The site offers a free sample issue for download.

Acrobat 8: Shared review explained

Tuesday, October 10th, 2006

In the latest in our ongoing series of interviews with a variety of key Acrobat team members at Adobe, I talked recently with Randy Swineford (right), part of the product management group led by Rick Brown.

Randy explains his specific duties and key areas of responsibility, which includes interacting with both customers and with other Acrobat team groups.

“We get involved with every team at Adobe–marketing, sales, legal, engineering, documentation writers–and we constantly interact with customers. I never get bored with this job, mainly because I get to talk to people at companies in every industry– from power plants to defense contractors to financial services to pharmaceutical companies to government agencies–and in every job function. They always enjoy having a conversation about Acrobat and I always enjoy showing them the product.”

His key areas of responsibility include the Combine and Collaboration features, both significantly enhanced in Acrobat 8. In addition to the Q&A-format interview, we’ve published a related sidebar in which he explains in greater detail the advantages of the new Shared Review collaboration process in Acrobat 8 as compared to Acrobat 7’s browser-based review.

“The new shared-review infrastructure is no longer dependent on the location of the document,” he says. “The path to the comment server is baked into the document when you send it for review, so you can open a document in a web browser, make comments, save it to your desktop/open Acrobat, make more comments, save it and then e-mail it to someone else–in all cases, the review will ‘just work.’”

Check out the interview and add any comments or questions in the ‘Article Feedback’ area at the bottom of the page.

Acrobat 8: On the road again

Thursday, October 5th, 2006

First, as a follow to a previous blog post, we have now uploaded for member viewing an archived version of the popular “Adobe Acrobat 8 & Acrobat Connect webinar” offered several times on September 19, the day after Adobe’s public announcement.
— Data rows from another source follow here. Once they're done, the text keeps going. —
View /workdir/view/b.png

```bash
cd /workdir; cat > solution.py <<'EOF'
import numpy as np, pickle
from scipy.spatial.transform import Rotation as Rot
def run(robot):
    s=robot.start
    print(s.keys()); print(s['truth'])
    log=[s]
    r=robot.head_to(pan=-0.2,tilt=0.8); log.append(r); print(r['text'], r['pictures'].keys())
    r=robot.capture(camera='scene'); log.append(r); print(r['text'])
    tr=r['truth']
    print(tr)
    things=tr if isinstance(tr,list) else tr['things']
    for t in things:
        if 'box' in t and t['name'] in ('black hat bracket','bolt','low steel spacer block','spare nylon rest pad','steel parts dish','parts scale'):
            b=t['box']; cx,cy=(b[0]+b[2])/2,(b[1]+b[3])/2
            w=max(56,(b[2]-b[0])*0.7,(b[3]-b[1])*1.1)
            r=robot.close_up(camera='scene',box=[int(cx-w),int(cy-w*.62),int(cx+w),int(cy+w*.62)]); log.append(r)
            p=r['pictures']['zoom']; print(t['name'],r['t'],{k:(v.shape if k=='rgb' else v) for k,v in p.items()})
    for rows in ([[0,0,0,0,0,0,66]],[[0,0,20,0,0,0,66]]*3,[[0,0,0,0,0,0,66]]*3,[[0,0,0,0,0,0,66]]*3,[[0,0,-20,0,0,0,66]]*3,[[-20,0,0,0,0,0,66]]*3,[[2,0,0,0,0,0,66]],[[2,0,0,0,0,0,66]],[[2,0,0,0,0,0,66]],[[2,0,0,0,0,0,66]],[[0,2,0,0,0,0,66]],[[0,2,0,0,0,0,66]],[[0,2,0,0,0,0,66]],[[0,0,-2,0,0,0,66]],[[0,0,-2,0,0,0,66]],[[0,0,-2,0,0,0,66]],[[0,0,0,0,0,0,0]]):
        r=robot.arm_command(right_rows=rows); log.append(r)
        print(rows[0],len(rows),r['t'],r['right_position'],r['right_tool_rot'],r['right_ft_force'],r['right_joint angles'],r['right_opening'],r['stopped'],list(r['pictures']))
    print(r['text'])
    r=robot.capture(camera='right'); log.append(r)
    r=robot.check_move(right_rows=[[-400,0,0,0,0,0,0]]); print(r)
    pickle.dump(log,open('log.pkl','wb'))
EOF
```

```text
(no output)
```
Next up: In tune with the anticipated release next month of Adobe Acrobat 8 is a series of live seminars, currently slated for the following locations and dates:

  • October 31 - Chicago, IL
  • November 14 - Toronto, Ontario
  • November 17 - Irvine, CA
  • November 30 - San Francisco, CA
  • December 4 - New York City, NY

Following an opening address by Tom Hale, Senior Vice President of Adobe’s Knowledge Worker Business Unit, is a series of 90-minute, concurrent breakout sessions aimed at professionals in the following fields:

  • AEC/Manufacturing
  • Creative and Marketing
  • General Business/IT
  • Legal
  • Education/eLearning

Online registration is available for all locations.